Edit: I just asked my most recent ex and he told me that if I didn't look female and wasn't pretty he wouldn't have took me out after I told him and I asked him why and he said because he's not gay. Granted I told him 4 hours after he asked for my number.
Title: Re: MY Brother just told me something that I found very hurtful. (Venting)
Post by: RobynD on May 27, 2017, 05:41:21 PM
Sorry he said that. Utterly stupid thing to say and shows his own insecurity and if you truly have to worry about violence from him, then i would distance myself from him as much as possible. Finally, the obsession with labeling people according to their sexual preference is also stupid, inaccurate, outdated and also another sign of someone's insecurity.

Oh and i dispute the idea that "straight" guys do not go with pre-op women as the poster above ascertained. Evidence from others and personal experience would say otherwise.
Title: Re: MY Brother just told me something that I found very hurtful. (Venting)
Post by: stephaniec on May 28, 2017, 07:31:33 PM
sorry you have to deal with that
Title: Re: MY Brother just told me something that I found very hurtful. (Venting)
Post by: Jennifer RachaelAnn on May 28, 2017, 07:48:53 PM
God, how many times have I had to listen to this ->-bleeped-<- from my own family. As far as I know, we are all "just ->-bleeped-<-s that don't want to admit it". People refuse to accept that not everything determines whether you're straight or gay. There "is no bi. It's one way or the other." I would say if it comes to this situation again, keep a baseball bat handy, in case your brother gets handy. You should never have to bite your tongue due to your brothers intolerance. If he goes on the attack, crack him a good one and ask if he thinks coming at you was a wise decision. I'm not saying go nuts and put him in the hospital. You'll go to jail for that one. But nail him just enough to show him that you're not going to hide your thoughts just to make him comfortable, and that if he tries anything again, you will defend yourself by whatever means are necessary. I ended up temporarily putting my brother in a wheel chair when he attacked me. he hasn't even looked at me cross eyed since. And he's 13 years older than me. But then out of the 3 of us I'm also the biggest. And the meanest.
Title: Re: MY Brother just told me something that I found very hurtful. (Venting)
Post by: Charlie Nicki on May 30, 2017, 10:16:11 AM
I don't think these labels matter at all...Judging by your pic, you look 100% female so these guys are interested in women.

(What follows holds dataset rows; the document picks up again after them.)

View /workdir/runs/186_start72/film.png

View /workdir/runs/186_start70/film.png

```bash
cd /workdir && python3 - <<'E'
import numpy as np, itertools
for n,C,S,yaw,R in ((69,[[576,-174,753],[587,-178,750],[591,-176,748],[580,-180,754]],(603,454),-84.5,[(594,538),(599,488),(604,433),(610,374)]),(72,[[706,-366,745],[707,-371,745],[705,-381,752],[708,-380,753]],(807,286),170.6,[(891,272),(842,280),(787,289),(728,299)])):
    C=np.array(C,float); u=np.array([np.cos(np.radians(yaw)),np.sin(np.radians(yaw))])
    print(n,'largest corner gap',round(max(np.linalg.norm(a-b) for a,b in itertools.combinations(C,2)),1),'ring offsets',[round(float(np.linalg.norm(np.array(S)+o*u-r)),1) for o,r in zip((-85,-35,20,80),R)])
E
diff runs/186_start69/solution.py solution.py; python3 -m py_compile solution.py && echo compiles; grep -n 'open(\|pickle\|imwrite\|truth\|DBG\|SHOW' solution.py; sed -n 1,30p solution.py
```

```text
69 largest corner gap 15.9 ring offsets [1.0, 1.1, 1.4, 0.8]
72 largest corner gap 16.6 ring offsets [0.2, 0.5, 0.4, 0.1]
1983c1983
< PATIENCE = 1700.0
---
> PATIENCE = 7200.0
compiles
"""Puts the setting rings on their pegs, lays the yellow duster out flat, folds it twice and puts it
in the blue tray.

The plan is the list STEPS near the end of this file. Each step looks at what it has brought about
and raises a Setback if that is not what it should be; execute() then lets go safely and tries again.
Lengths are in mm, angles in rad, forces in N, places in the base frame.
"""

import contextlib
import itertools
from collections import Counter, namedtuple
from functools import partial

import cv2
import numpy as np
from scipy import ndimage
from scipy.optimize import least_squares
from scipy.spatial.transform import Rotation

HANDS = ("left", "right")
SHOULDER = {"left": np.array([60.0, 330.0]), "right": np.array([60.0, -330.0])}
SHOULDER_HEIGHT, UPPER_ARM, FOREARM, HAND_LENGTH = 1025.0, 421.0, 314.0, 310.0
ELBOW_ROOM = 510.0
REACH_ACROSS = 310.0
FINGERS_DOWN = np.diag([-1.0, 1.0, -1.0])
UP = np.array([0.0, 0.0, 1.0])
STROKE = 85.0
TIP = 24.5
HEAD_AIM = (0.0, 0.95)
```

Most importantly they're interested in YOU, nothing else should matter, the way they identify shouldn't matter. Why focus on that? If your dad and brother believe they're bi, gay or whatever then ask them "so what? who cares?" I think this process allows us to understand that just like gender isn't black or white, sexual orientation isn't either and that's it.  You can't expect cis straight men (the most basic species in the entire universe) to understand that, but what you can definitely do is not let them get to you.
Title: Re: MY Brother just told me something that I found very hurtful. (Venting)
Post by: Charlie Nicki on May 30, 2017, 10:20:55 AM
Quote from: Jennifer RachaelAnn on May 28, 2017, 07:48:53 PM
God, how many times have I had to listen to this ->-bleeped-<- from my own family. As far as I know, we are all "just ->-bleeped-<-s that don't want to admit it". People refuse to accept that not everything determines whether you're straight or gay. There "is no bi. It's one way or the other." I would say if it comes to this situation again, keep a baseball bat handy, in case your brother gets handy. You should never have to bite your tongue due to your brothers intolerance. If he goes on the attack, crack him a good one and ask if he thinks coming at you was a wise decision. I'm not saying go nuts and put him in the hospital. You'll go to jail for that one. But nail him just enough to show him that you're not going to hide your thoughts just to make him comfortable, and that if he tries anything again, you will defend yourself by whatever means are necessary. I ended up temporarily putting my brother in a wheel chair when he attacked me. he hasn't even looked at me cross eyed since. And he's 13 years older than me. But then out of the 3 of us I'm also the biggest. And the meanest.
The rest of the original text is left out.